Mirtazapine has an absolute bioavailability of about 50% following oral administration. Peak plasma concentrations of mirtazapine are reached within about 2 hours post dose.

Food Effect

The presence of food in the stomach has a minimal effect on both the rate and extent of absorption.

Distribution

Mirtazapine is approximately 85% bound to plasma proteins over a concentration range of 0.01 to 10 mcg/mL.

Elimination

Mirtazapine has a half-life of about 20 to 40 hours following oral administration of mirtazapine tablets.

Metabolism

Mirtazapine is extensively metabolized after oral administration. Major pathways of bio-transformation are demethylation and hydroxylation followed by glucuronide conjugation. In vitro data from human liver microsomes indicate that CYP2D6 and CYP1A2 are involved in the formation of the 8-hydroxy metabolite of mirtazapine, whereas CYP3A is considered to be responsible for the formation of the N-desmethyl and N-oxide metabolite. Several unconjugated metabolites possess pharmacological activity but are present in the plasma at very low levels.

Excretion

Mirtazapine and its metabolites are eliminated predominantly (75%) via urine with 15% in feces.

Specific Populations

Geriatric Patients

Following oral administration of mirtazapine tablets 20 mg/day for 7 days to subjects of varying ages (range 25 to 74 years old), oral clearance of mirtazapine was reduced in the elderly compared to the younger subjects. The clearance in elderly males was 40% lower compared to younger males, while the clearance was 10% lower in elderly females compared to younger females [see Warnings and Precautions (5.15), Use in Specific Populations (8.5)].

Male and Female Patients

The mean elimination half-life of mirtazapine after oral administration ranges from approximately 20 to 40 hours across age and gender subgroups, with females of all ages exhibiting significantly longer elimination half-lives than males (mean half-life of 37 hours for females vs. 26 hours for males).

Race

There have been no clinical studies to evaluate the effect of race on the pharmacokinetics of mirtazapine.

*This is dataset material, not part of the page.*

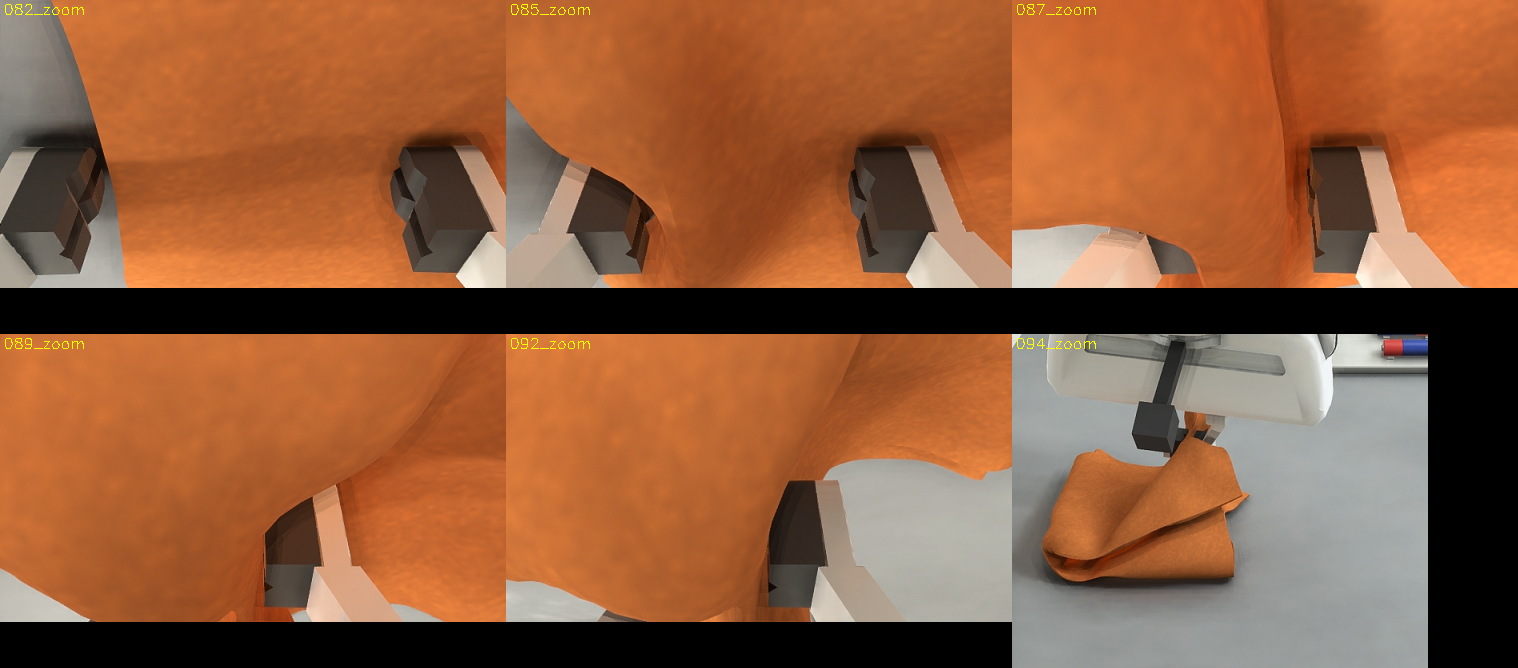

Patients with Renal Impairment

When compared to subjects with normal renal function, total body clearance of mirtazapine was reduced approximately 30% in renal impaired patients with GFR = 11–39 mL/min/1.73 m² and approximately 50% in renal impaired patients with GFR = < 10 mL/min/1.73 m²) [see Warnings and Precautions (5.15), Use in Specific Populations (8.6)].